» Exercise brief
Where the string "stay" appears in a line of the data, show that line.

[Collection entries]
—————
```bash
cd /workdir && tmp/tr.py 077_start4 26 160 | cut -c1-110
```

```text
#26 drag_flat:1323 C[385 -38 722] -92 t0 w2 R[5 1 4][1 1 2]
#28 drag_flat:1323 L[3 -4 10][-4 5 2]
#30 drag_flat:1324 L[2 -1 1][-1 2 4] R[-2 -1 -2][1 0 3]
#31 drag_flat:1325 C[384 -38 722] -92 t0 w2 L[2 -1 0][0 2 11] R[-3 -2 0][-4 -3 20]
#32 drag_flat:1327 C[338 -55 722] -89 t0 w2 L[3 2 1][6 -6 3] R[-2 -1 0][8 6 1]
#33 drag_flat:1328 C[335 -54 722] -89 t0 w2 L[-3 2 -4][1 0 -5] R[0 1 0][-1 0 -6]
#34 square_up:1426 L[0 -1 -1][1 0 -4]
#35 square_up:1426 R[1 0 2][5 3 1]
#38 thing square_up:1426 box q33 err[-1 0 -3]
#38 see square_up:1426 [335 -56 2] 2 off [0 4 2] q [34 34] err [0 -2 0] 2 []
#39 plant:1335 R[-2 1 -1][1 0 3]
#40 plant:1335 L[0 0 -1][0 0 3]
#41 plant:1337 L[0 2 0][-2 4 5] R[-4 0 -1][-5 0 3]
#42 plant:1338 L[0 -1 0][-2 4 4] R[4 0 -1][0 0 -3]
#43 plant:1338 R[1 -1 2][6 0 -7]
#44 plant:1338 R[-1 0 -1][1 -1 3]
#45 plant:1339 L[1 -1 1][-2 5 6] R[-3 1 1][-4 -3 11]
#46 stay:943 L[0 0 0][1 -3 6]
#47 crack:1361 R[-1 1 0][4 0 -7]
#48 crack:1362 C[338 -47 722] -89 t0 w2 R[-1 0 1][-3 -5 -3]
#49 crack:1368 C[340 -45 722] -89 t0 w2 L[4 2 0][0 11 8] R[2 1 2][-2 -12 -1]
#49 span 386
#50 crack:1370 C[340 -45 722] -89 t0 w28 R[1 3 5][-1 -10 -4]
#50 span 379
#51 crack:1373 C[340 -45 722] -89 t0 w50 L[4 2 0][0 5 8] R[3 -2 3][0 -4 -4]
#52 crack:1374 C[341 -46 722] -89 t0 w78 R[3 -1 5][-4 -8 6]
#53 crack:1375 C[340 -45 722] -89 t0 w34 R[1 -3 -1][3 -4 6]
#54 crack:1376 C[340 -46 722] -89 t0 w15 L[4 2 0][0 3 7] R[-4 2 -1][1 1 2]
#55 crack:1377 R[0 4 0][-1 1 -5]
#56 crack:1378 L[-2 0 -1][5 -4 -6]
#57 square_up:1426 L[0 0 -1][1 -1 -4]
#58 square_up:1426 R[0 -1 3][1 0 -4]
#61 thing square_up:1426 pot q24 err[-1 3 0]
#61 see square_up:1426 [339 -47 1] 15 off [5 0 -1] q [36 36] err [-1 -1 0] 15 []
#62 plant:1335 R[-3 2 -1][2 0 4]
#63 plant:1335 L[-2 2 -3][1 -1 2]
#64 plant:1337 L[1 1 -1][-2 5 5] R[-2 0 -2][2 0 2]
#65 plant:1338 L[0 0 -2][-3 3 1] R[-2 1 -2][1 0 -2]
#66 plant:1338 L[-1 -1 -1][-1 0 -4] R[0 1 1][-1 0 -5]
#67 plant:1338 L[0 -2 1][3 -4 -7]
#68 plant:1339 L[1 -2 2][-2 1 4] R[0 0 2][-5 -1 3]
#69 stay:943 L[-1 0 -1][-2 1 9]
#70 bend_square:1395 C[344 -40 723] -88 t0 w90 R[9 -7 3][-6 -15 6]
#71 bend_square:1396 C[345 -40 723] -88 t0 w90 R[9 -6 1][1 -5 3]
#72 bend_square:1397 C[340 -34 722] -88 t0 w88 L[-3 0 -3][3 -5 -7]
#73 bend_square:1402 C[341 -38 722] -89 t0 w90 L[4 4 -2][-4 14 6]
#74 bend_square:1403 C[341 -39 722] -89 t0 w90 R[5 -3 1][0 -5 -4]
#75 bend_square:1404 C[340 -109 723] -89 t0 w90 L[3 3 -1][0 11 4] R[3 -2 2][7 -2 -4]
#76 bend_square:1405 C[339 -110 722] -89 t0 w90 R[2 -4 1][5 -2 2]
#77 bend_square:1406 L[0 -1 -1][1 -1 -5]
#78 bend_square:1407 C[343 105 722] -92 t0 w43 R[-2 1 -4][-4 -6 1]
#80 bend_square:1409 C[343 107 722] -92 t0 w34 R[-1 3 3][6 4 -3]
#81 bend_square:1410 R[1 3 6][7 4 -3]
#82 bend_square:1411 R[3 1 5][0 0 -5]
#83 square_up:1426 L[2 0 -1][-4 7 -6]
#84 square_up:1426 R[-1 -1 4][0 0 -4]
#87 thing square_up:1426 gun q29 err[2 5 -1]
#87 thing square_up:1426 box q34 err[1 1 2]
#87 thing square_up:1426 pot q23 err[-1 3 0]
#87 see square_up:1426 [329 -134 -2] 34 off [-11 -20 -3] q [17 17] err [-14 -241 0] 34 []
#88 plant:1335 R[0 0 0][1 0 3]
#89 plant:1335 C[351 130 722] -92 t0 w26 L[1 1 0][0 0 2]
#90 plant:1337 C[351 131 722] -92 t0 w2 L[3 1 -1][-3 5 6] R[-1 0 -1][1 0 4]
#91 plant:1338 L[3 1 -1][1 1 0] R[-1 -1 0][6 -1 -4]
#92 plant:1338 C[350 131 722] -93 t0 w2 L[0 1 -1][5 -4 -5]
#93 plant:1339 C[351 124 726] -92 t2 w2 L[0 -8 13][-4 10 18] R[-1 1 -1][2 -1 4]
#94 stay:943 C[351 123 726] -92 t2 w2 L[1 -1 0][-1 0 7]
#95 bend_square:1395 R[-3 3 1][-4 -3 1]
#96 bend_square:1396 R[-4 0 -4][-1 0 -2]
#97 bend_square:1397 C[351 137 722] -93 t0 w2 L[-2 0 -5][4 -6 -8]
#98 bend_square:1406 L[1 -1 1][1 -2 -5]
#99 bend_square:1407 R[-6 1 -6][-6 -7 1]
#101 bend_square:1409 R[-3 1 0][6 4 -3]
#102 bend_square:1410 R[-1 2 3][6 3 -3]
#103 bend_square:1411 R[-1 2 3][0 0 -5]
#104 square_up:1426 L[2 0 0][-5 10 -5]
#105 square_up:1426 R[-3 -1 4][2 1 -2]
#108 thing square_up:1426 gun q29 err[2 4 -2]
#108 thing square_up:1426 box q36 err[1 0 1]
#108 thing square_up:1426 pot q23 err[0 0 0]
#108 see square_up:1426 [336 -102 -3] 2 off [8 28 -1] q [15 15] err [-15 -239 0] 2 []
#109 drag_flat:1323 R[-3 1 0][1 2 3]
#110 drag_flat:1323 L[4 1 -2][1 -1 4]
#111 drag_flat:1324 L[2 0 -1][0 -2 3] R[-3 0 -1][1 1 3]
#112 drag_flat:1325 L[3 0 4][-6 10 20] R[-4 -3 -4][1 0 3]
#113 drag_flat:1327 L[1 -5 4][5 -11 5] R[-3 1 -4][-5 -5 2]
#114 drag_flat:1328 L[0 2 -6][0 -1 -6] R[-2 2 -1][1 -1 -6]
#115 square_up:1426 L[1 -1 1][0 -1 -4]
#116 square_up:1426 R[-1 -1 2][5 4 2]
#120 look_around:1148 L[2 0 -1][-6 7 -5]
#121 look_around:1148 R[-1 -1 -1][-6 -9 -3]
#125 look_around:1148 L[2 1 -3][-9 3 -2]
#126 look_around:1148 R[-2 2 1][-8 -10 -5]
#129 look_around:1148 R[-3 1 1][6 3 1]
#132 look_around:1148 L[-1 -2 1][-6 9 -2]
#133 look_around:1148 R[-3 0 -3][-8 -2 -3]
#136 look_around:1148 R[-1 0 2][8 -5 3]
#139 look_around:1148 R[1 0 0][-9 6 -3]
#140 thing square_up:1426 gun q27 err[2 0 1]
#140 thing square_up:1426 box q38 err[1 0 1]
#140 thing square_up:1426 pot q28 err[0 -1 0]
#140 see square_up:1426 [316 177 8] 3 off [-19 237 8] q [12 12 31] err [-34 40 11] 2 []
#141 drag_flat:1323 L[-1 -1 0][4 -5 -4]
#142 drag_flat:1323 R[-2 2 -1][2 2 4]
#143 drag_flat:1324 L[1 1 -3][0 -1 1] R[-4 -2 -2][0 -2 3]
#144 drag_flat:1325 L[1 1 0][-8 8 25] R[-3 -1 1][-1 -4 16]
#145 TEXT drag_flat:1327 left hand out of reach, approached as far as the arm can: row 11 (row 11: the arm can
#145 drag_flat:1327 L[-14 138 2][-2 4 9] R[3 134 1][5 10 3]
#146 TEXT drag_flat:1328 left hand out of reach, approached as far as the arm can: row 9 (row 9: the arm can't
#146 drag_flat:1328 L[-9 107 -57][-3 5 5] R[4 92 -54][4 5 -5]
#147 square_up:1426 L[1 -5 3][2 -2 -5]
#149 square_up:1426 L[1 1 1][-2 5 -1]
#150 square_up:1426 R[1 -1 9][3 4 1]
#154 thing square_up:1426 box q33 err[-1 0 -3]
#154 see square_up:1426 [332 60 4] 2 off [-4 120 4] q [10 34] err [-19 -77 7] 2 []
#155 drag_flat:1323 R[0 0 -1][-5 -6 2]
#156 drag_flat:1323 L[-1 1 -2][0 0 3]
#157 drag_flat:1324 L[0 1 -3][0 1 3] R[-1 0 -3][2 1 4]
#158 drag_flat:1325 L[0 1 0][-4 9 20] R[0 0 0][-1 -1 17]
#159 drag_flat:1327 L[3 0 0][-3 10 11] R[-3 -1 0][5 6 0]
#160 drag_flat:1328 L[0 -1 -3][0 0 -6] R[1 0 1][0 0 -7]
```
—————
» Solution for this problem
#46 stay:943 L[0 0 0][1 -3 6]
#69 stay:943 L[-1 0 -1][-2 1 9]
#94 stay:943 C[351 123 726] -92 t2 w2 L[1 -1 0][-1 0 7]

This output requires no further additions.